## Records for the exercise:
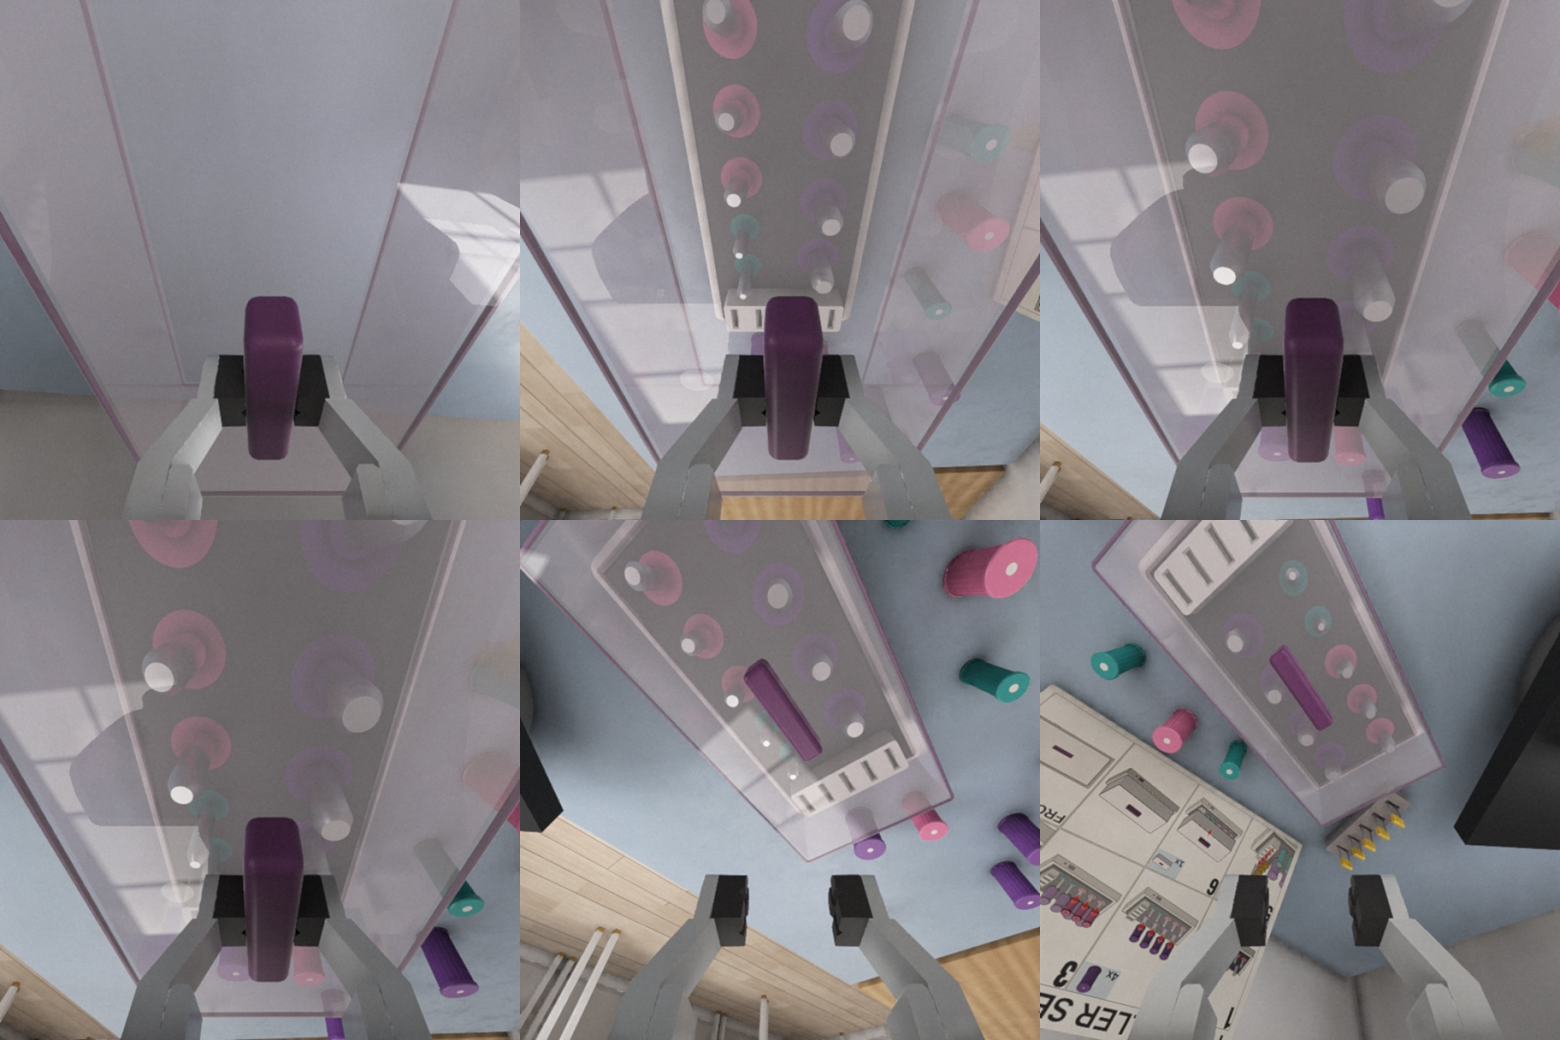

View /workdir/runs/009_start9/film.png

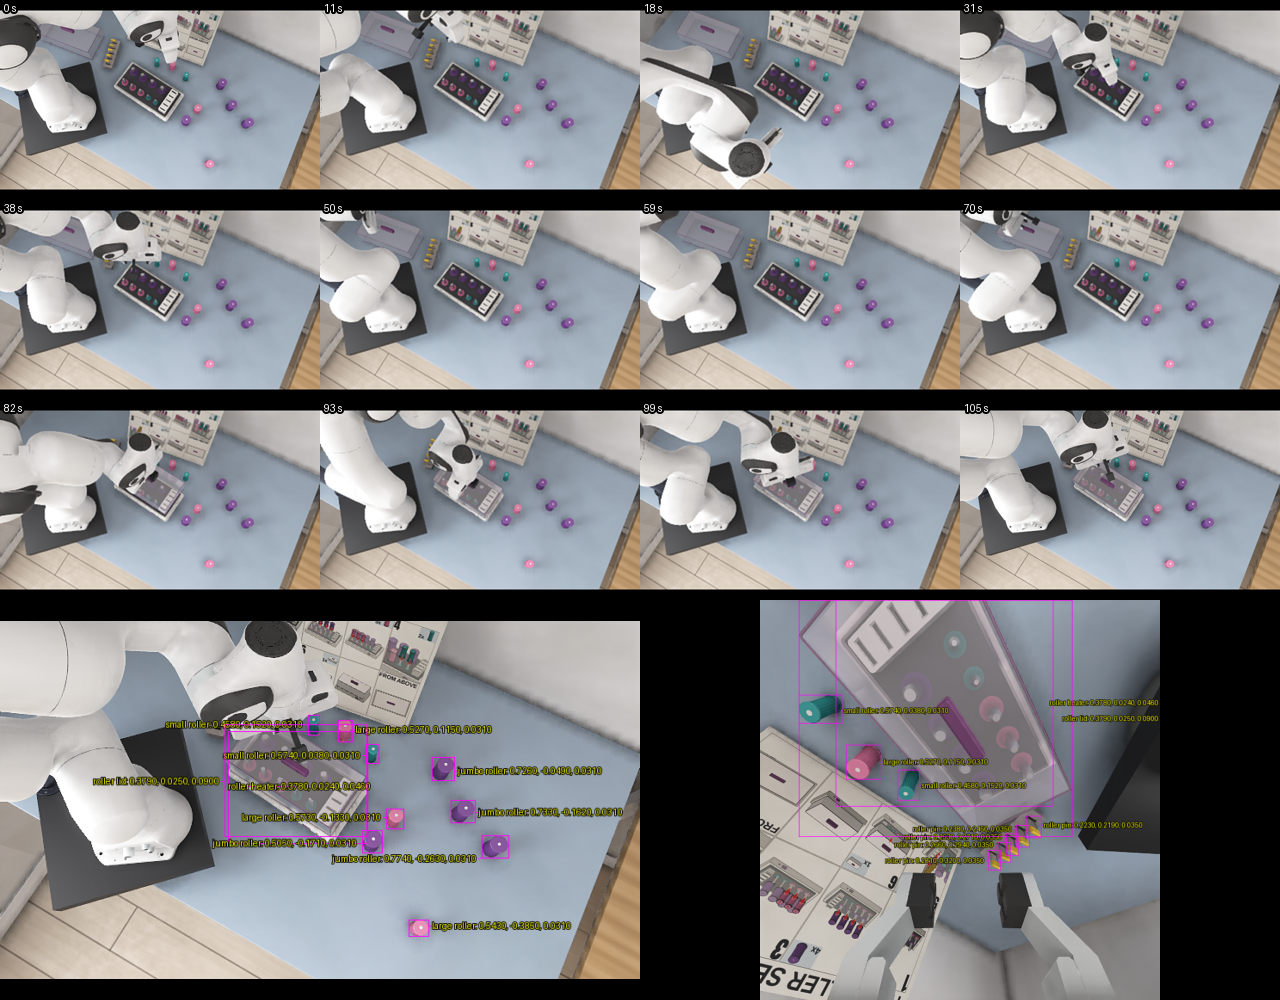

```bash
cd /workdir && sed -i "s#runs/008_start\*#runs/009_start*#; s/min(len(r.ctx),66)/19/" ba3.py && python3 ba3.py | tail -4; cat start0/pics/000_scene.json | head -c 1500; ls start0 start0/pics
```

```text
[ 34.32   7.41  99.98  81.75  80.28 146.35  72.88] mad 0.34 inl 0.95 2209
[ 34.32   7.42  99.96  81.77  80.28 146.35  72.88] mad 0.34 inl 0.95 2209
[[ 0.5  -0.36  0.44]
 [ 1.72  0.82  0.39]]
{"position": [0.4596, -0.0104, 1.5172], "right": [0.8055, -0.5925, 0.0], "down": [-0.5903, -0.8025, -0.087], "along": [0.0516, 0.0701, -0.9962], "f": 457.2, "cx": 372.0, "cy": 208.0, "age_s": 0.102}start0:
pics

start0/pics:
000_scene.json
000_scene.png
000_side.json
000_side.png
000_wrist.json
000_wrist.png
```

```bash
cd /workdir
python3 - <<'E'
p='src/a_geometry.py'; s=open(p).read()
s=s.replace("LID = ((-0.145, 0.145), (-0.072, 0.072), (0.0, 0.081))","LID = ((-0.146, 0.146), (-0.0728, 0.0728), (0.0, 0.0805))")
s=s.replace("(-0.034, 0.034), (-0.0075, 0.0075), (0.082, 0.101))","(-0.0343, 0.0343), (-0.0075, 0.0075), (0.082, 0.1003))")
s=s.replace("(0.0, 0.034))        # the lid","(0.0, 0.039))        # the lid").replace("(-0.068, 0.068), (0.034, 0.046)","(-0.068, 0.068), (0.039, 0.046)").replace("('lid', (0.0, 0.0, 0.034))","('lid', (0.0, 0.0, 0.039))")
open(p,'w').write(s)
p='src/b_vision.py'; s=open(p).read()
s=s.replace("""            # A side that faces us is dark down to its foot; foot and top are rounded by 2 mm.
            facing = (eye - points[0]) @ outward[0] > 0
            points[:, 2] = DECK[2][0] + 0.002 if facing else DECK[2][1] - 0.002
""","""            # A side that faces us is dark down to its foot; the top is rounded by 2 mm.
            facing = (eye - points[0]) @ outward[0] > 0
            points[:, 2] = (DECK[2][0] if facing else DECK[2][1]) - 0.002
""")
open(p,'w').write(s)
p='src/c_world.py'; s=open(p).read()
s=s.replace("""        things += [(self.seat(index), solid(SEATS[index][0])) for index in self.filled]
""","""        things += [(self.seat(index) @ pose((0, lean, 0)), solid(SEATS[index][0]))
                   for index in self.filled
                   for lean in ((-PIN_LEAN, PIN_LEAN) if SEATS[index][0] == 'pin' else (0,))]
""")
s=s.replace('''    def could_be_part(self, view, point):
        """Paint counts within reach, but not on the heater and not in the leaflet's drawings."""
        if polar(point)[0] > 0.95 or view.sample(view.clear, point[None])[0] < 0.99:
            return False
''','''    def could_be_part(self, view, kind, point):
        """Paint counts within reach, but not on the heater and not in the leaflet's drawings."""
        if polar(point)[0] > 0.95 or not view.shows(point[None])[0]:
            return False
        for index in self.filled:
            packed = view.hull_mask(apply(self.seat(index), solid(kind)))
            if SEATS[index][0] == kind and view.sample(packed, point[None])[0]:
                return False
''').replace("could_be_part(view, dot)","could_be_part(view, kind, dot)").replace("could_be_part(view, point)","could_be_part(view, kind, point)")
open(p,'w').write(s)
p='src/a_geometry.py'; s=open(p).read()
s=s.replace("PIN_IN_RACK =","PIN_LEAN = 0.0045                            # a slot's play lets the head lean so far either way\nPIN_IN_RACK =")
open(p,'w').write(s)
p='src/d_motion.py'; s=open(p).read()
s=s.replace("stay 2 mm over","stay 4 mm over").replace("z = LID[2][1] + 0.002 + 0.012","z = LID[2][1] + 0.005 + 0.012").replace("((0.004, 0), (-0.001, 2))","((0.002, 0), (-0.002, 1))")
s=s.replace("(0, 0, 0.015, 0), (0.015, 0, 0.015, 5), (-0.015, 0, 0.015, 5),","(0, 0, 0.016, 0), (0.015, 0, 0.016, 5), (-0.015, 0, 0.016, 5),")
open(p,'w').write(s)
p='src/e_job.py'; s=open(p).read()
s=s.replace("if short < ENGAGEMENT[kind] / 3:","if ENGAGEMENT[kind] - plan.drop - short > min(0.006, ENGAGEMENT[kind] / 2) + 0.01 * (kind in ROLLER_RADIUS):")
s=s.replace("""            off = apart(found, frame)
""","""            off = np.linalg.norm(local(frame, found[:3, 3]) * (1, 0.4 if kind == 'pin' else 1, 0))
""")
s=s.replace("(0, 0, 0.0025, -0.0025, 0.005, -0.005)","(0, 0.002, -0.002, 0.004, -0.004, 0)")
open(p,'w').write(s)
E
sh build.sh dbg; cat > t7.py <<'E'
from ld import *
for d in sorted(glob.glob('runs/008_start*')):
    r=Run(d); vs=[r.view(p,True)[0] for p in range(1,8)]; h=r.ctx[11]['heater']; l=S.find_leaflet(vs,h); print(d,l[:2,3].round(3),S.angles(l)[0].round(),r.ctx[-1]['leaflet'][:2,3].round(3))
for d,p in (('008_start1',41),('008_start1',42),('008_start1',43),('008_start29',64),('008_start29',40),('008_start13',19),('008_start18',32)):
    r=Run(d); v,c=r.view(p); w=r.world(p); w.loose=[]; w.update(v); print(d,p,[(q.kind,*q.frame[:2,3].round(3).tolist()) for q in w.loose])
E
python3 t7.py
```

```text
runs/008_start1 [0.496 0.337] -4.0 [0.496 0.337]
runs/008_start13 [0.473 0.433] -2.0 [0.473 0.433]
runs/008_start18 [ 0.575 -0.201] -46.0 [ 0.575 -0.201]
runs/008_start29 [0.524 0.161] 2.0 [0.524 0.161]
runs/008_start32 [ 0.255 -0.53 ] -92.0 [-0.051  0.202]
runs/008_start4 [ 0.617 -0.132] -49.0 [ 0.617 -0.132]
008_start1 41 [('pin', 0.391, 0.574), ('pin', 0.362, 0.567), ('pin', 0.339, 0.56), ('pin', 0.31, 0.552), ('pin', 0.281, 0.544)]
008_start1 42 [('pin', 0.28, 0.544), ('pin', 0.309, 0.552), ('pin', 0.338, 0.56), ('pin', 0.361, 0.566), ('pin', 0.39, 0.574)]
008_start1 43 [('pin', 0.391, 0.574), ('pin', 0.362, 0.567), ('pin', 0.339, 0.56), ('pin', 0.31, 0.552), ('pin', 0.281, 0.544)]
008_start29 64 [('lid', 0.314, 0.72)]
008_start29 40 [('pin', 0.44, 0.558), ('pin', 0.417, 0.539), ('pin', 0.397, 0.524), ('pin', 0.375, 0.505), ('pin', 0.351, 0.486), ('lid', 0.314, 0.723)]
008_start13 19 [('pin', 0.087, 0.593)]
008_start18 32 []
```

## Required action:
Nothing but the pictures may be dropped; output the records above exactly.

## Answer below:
View /workdir/runs/009_start9/film.png


```bash
cd /workdir && sed -i "s#runs/008_start\*#runs/009_start*#; s/min(len(r.ctx),66)/19/" ba3.py && python3 ba3.py | tail -4; cat start0/pics/000_scene.json | head -c 1500; ls start0 start0/pics
```

```text
[ 34.32   7.41  99.98  81.75  80.28 146.35  72.88] mad 0.34 inl 0.95 2209
[ 34.32   7.42  99.96  81.77  80.28 146.35  72.88] mad 0.34 inl 0.95 2209
[[ 0.5  -0.36  0.44]
 [ 1.72  0.82  0.39]]
{"position": [0.4596, -0.0104, 1.5172], "right": [0.8055, -0.5925, 0.0], "down": [-0.5903, -0.8025, -0.087], "along": [0.0516, 0.0701, -0.9962], "f": 457.2, "cx": 372.0, "cy": 208.0, "age_s": 0.102}start0:
pics

start0/pics:
000_scene.json
000_scene.png
000_side.json
000_side.png
000_wrist.json
000_wrist.png
```

```bash
cd /workdir
python3 - <<'E'
p='src/a_geometry.py'; s=open(p).read()
s=s.replace("LID = ((-0.145, 0.145), (-0.072, 0.072), (0.0, 0.081))","LID = ((-0.146, 0.146), (-0.0728, 0.0728), (0.0, 0.0805))")
s=s.replace("(-0.034, 0.034), (-0.0075, 0.0075), (0.082, 0.101))","(-0.0343, 0.0343), (-0.0075, 0.0075), (0.082, 0.1003))")
s=s.replace("(0.0, 0.034))        # the lid","(0.0, 0.039))        # the lid").replace("(-0.068, 0.068), (0.034, 0.046)","(-0.068, 0.068), (0.039, 0.046)").replace("('lid', (0.0, 0.0, 0.034))","('lid', (0.0, 0.0, 0.039))")
open(p,'w').write(s)
p='src/b_vision.py'; s=open(p).read()
s=s.replace("""            # A side that faces us is dark down to its foot; foot and top are rounded by 2 mm.
            facing = (eye - points[0]) @ outward[0] > 0
            points[:, 2] = DECK[2][0] + 0.002 if facing else DECK[2][1] - 0.002
""","""            # A side that faces us is dark down to its foot; the top is rounded by 2 mm.
            facing = (eye - points[0]) @ outward[0] > 0
            points[:, 2] = (DECK[2][0] if facing else DECK[2][1]) - 0.002
""")
open(p,'w').write(s)
p='src/c_world.py'; s=open(p).read()
s=s.replace("""        things += [(self.seat(index), solid(SEATS[index][0])) for index in self.filled]
""","""        things += [(self.seat(index) @ pose((0, lean, 0)), solid(SEATS[index][0]))
                   for index in self.filled
                   for lean in ((-PIN_LEAN, PIN_LEAN) if SEATS[index][0] == 'pin' else (0,))]
""")
s=s.replace('''    def could_be_part(self, view, point):
        """Paint counts within reach, but not on the heater and not in the leaflet's drawings."""
        if polar(point)[0] > 0.95 or view.sample(view.clear, point[None])[0] < 0.99:
            return False
''','''    def could_be_part(self, view, kind, point):
        """Paint counts within reach, but not on the heater and not in the leaflet's drawings."""
        if polar(point)[0] > 0.95 or not view.shows(point[None])[0]:
            return False
        for index in self.filled:
            packed = view.hull_mask(apply(self.seat(index), solid(kind)))
            if SEATS[index][0] == kind and view.sample(packed, point[None])[0]:
                return False
''').replace("could_be_part(view, dot)","could_be_part(view, kind, dot)").replace("could_be_part(view, point)","could_be_part(view, kind, point)")
open(p,'w').write(s)
p='src/a_geometry.py'; s=open(p).read()
s=s.replace("PIN_IN_RACK =","PIN_LEAN = 0.0045                            # a slot's play lets the head lean so far either way\nPIN_IN_RACK =")
open(p,'w').write(s)
p='src/d_motion.py'; s=open(p).read()
s=s.replace("stay 2 mm over","stay 4 mm over").replace("z = LID[2][1] + 0.002 + 0.012","z = LID[2][1] + 0.005 + 0.012").replace("((0.004, 0), (-0.001, 2))","((0.002, 0), (-0.002, 1))")
s=s.replace("(0, 0, 0.015, 0), (0.015, 0, 0.015, 5), (-0.015, 0, 0.015, 5),","(0, 0, 0.016, 0), (0.015, 0, 0.016, 5), (-0.015, 0, 0.016, 5),")
open(p,'w').write(s)
p='src/e_job.py'; s=open(p).read()
s=s.replace("if short < ENGAGEMENT[kind] / 3:","if ENGAGEMENT[kind] - plan.drop - short > min(0.006, ENGAGEMENT[kind] / 2) + 0.01 * (kind in ROLLER_RADIUS):")
s=s.replace("""            off = apart(found, frame)
""","""            off = np.linalg.norm(local(frame, found[:3, 3]) * (1, 0.4 if kind == 'pin' else 1, 0))
""")
s=s.replace("(0, 0, 0.0025, -0.0025, 0.005, -0.005)","(0, 0.002, -0.002, 0.004, -0.004, 0)")
open(p,'w').write(s)
E
sh build.sh dbg; cat > t7.py <<'E'
from ld import *
for d in sorted(glob.glob('runs/008_start*')):
    r=Run(d); vs=[r.view(p,True)[0] for p in range(1,8)]; h=r.ctx[11]['heater']; l=S.find_leaflet(vs,h); print(d,l[:2,3].round(3),S.angles(l)[0].round(),r.ctx[-1]['leaflet'][:2,3].round(3))
for d,p in (('008_start1',41),('008_start1',42),('008_start1',43),('008_start29',64),('008_start29',40),('008_start13',19),('008_start18',32)):
    r=Run(d); v,c=r.view(p); w=r.world(p); w.loose=[]; w.update(v); print(d,p,[(q.kind,*q.frame[:2,3].round(3).tolist()) for q in w.loose])
E
python3 t7.py
```

```text
runs/008_start1 [0.496 0.337] -4.0 [0.496 0.337]
runs/008_start13 [0.473 0.433] -2.0 [0.473 0.433]
runs/008_start18 [ 0.575 -0.201] -46.0 [ 0.575 -0.201]
runs/008_start29 [0.524 0.161] 2.0 [0.524 0.161]
runs/008_start32 [ 0.255 -0.53 ] -92.0 [-0.051  0.202]
runs/008_start4 [ 0.617 -0.132] -49.0 [ 0.617 -0.132]
008_start1 41 [('pin', 0.391, 0.574), ('pin', 0.362, 0.567), ('pin', 0.339, 0.56), ('pin', 0.31, 0.552), ('pin', 0.281, 0.544)]
008_start1 42 [('pin', 0.28, 0.544), ('pin', 0.309, 0.552), ('pin', 0.338, 0.56), ('pin', 0.361, 0.566), ('pin', 0.39, 0.574)]
008_start1 43 [('pin', 0.391, 0.574), ('pin', 0.362, 0.567), ('pin', 0.339, 0.56), ('pin', 0.31, 0.552), ('pin', 0.281, 0.544)]
008_start29 64 [('lid', 0.314, 0.72)]
008_start29 40 [('pin', 0.44, 0.558), ('pin', 0.417, 0.539), ('pin', 0.397, 0.524), ('pin', 0.375, 0.505), ('pin', 0.351, 0.486), ('lid', 0.314, 0.723)]
008_start13 19 [('pin', 0.087, 0.593)]
008_start18 32 []
```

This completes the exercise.